Так и просидел он на крыльце, мечтая и размышляя, минут двадцать, пока, наконец, Джабраил сам не вышел к нему. Собака и на Джабраила не залаяла, привычно принимая его за своего.
– Ты уже здесь, товарищ капитан? А что в дом не заходишь?
Обращение «товарищ капитан» тогда, когда только что чувствовал себя майором, резануло по сознанию, показалось обидной насмешкой над мечтами, почти издевательством, возвращающим назад, ближе к лесному прошлому.

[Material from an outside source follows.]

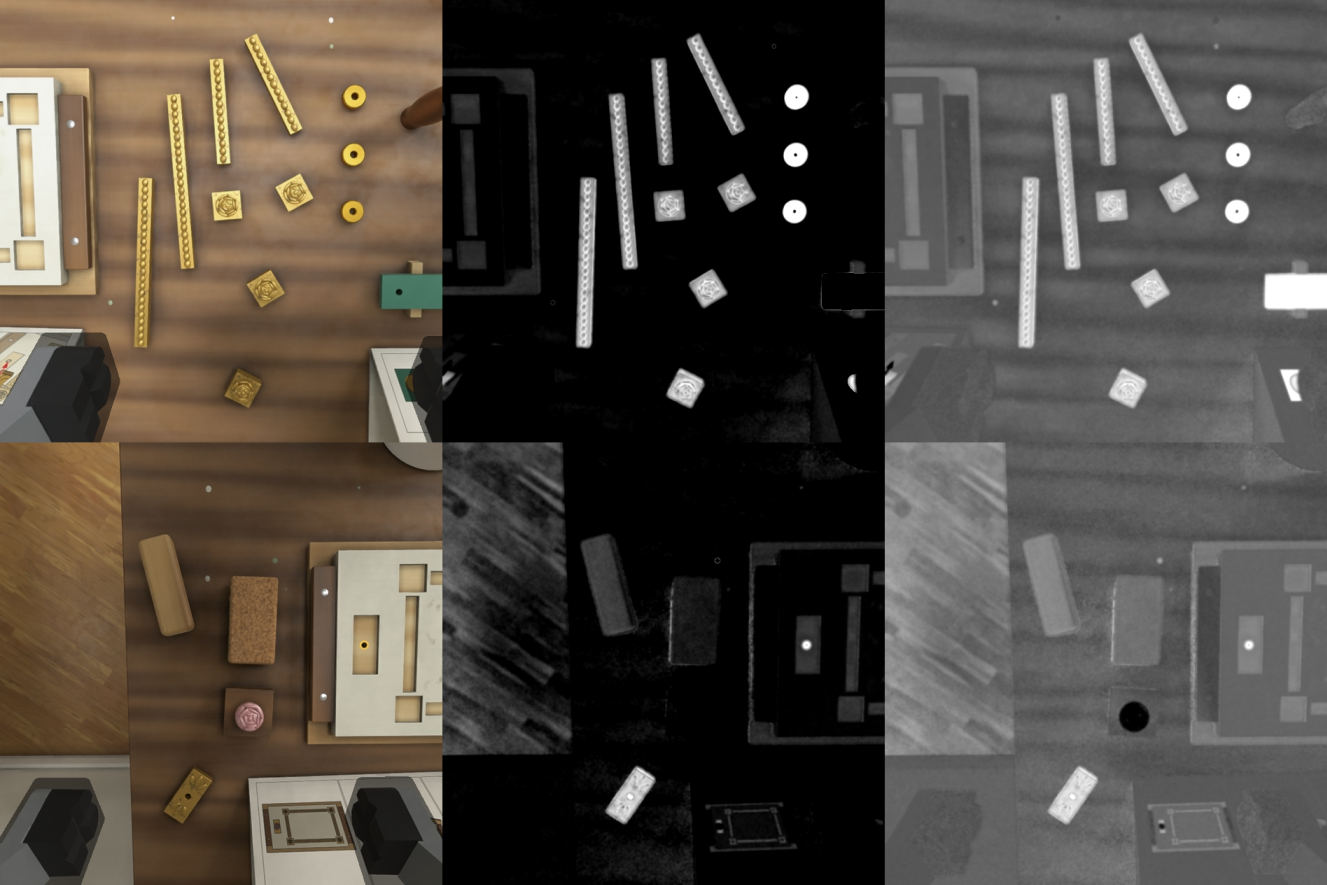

Но Ахмат, проглотив подступивший к горлу ком, вида не подал и только улыбнулся, как привык улыбаться всегда, чуть виновато. Рано ему еще что-то показывать. Стоит потерпеть, стоит...
– Вечер сегодня хороший...
– Давно пришел? – Джабраил приветлив и грустен, насколько может быть приветливым и грустным командир с подчиненным, если желает сохранить за собой начальственные функции.
– Пять минут назад. Сижу, воздухом дышу. Хорошо, когда воздух вокруг есть. Это не Москва. Я в Москве больше двух дней вытерпеть не могу. Как только они там живут, местные-то. Да и другие, кто туда тянется. Вот, думаю, ума у людей, как у ужа.
Это была слабая попытка загодя подготовить Джабраила к тому, что Ахмату невозможно в Москву вместе со всеми ехать. Джабраил не сказал еще, кто поедет. Но Ахмату никак нельзя. Иначе прощайте, майорские звездочки! А это ведь, понятно, не одному ему надо... Это и Джабраилу выгодно. Там, глядишь, и следующее звание высветится... А поддержка от большого милицейского чина всегда может понадобиться. Поддержка и прикрытие... Свой ведь человек будет, не какой-то купленный, каких полно, и которые всегда перепродаться готовы...
– Пойдем в дом, – позвал Джабраил. – Расскажешь, как все прошло. Я давно тебя жду...
Джабраил прочно уже освоил место за круглым столом. Сейчас и ноты на соседний стул убрал, чтобы не отвлекали внимание. И слушать приготовился.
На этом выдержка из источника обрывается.